Dabei sind die Vorhaben der Oberen gar nicht ohne: wie bereits in Feierabend! #8 dargelegt, geht es um die striktere Ausrichtung und weitgehendere Integration der Hochschulen am Arbeitsmarkt und in die direkte wirtschaftliche Verwertung. Die Zweiteilung des Studiums will man „noch energischer vorantreiben“ (E. Bulmahn). Der erste Zirkel, Bachelor (BA), soll den Zugang zum zweiten (Master, MA) sichern, logisch. Aber nur der limitierte MA eröffnet die akademische Laufbahn – Regelabschluß soll der beruflich orientierte Bachelor werden. Binnen zweier Jahre sollen BA/MA flächendeckend eingerichtet sein – endgültiger Torschluss ist 2010. Das muss ein grandioses Jahr werden … universale Agenda, neue Rente, moderne Bildung, effiziente Gesundheit, besiegte Arbeitslosigkeit und und und!

Etwas verschwommen noch, preisen die Minister BA/MA als angemessen für Forschung und Arbeitsmarkt – doppelter Nutzen in einem Konzept, wie praktisch! Diese Kombination verbessere die Fähigkeit „Europa[s] zu Spitzenleistungen in Forschung und Innovation“ – damit dabei auch alle (Studierende, Profs, Unis) mitmachen, werden bis 2005 umfassende „Evaluationsverfahren“ (man kennt das aus der Schule: Zensuren) und eine europaweite Hierarchisierung (ENQA) etabliert. „Das erzeugt den heilsamen Druck, der helfen wird, das Ziel in 2010 zu erreichen.“ Gleichzeitig betonen die Minister die breite Basis, auf der ihre Initiative gründet: Rektoren, Universitäten, Studierende, Wirtschaft, Staaten weit über die EU hinaus, … Druck und Basis, kein Widerspruch? Ein Sprichwort: Bist Du nicht willig, so brauch ich Gewalt – und wenn es administrative Gewalt ist. Wenn sich die Zahl der BA-Studierenden seit 1999 auch vervielfacht hat, so reicht das nach Einschätzung des Präsidenten der Hochschulrektorenkonferenz (HRK) noch nicht aus. „Solange es das Nebeneinander in ganzer Breite gibt, wird es uns nicht gelingen, die europäischen Abschlüsse […] zu vermitteln“ – nun geht es darum, Alternativlosigkeit zu schaffen. So funktioniert Politik! Klare Signale, wie HRK-Präsident Gaethgens sie fordert, tun ein übriges: Hochschulausgaben hätten als Investitionen, nicht als Konsum zu gelten. Die erfolgreiche Umdeutung von Bildung zu Kapital in Form des „Akkumulierungssystem[s]“ ECTS, der gesamte „Bologna-Prozess steht und fällt mit der Qualitätssicherung“. Ebenso unverblümt äußert sich der Bund der Deutschen Industrie (BDI) auf seiner Konferenz in Berlin (22.9.): Ziel moderner Bildungspolitik müsse die »Ökonomisierung des Wissens“ sein … und das habe sich die EU mit dem Bologna- Prozess gesteckt. Das European Credit Transfer System (ECTS) stellt den Bildungsgang in Punkten dar, die man sammeln, akkumulieren kann. Durch diese Formalisierung wird „Bildung“ nicht nur enger angebunden an eine zeitnahe Verwertung, sie wird dem Geld auch immer ähnlicher.

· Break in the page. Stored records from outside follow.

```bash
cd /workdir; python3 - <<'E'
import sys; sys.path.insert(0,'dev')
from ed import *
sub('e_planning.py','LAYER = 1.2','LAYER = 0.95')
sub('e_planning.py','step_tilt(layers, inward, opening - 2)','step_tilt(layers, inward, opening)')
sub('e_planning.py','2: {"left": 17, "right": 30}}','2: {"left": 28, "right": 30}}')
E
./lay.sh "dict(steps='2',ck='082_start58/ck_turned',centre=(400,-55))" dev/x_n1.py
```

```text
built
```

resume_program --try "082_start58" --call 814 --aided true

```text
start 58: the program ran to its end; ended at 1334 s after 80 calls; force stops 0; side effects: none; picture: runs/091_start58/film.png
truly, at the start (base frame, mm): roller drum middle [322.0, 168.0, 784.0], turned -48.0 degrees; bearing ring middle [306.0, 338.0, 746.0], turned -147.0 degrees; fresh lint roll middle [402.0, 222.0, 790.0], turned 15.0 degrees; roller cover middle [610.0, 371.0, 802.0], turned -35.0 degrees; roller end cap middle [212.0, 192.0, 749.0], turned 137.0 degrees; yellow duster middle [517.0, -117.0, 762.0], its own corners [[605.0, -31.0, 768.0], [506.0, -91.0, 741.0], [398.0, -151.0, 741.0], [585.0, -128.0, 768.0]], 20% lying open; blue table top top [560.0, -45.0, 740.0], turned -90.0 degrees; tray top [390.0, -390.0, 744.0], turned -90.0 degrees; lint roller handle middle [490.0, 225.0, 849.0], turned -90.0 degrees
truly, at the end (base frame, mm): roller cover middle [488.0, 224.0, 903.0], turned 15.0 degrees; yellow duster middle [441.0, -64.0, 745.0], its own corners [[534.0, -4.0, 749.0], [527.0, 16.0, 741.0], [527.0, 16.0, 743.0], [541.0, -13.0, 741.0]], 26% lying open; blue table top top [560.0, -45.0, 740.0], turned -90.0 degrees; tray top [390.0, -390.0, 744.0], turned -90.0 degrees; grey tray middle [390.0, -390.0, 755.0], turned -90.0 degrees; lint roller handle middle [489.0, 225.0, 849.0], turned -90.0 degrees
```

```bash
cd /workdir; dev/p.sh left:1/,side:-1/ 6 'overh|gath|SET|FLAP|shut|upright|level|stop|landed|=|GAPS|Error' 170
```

Sowohl EEF als auch EU entbehren einer aktiven gesellschaftlichen Basis, und müsssen daher auf politischen Mechanismen setzen, um die Gesellschaft zu beeinflussen. Aber Passivität und Politik bilden einen Kreislauf, den es zu durchbrechen gilt!

A.E.

Bildung

Studierende leben nicht vom Brot allein

Aber von Brot leben sie eben auch. Deshalb lenkten Mitglieder des Bildungssyndikats Leipzig die Aufmerksamkeit beim EEF auf einen Aspekt abseits der hochschulpolitischen Debatte … auf die Alltagsmühen, den Broterwerb.

Wenn die Politik auch danach trachtet, Bildung weiter zu formalisieren und zu kanalisieren … gelingen wird das nie. Denn Bildung hat andere Dimensionen, die nicht administrativ zu zügeln sind. Letztlich ist die Kommunikation unter Menschen, der Austausch über Perspektiven und Methoden, das, was Bildung ausmacht – dazu braucht man keinen Minister und keine Präsidenten. Früher oder später wird der Bologna-Prozess fallen, denn er orientiert sich nicht an Bildungsbestrebungen. Die Reformen werden zweifelsohne den „gesellschaftlichen Zusammenhalt stärken“, aber vielleicht auf andere Weise, als sich das die Minister ausmalen dürften.

Tatsächlich ist – darauf wiesen die Bildungssyndikate in ihrem Vortrag beim EEF hin – der Bedarf an qualifizierter Arbeit steigend. Um diese Nachfrage der Wirtschaft zu decken, muss es auch eine „Ökonomisierung des Wissens“ geben, wie sie der Bund der Deutschen Industrie fordert. Dabei wirken BA/MA-Studiengänge genauso mit wie die „autonome“ Universität, die als Forschungs- oder Lehrunternehmen auftritt. Mit der Verwissenschaftlichung der Lohnarbeit geht die Proletarisierung der Studierten einher.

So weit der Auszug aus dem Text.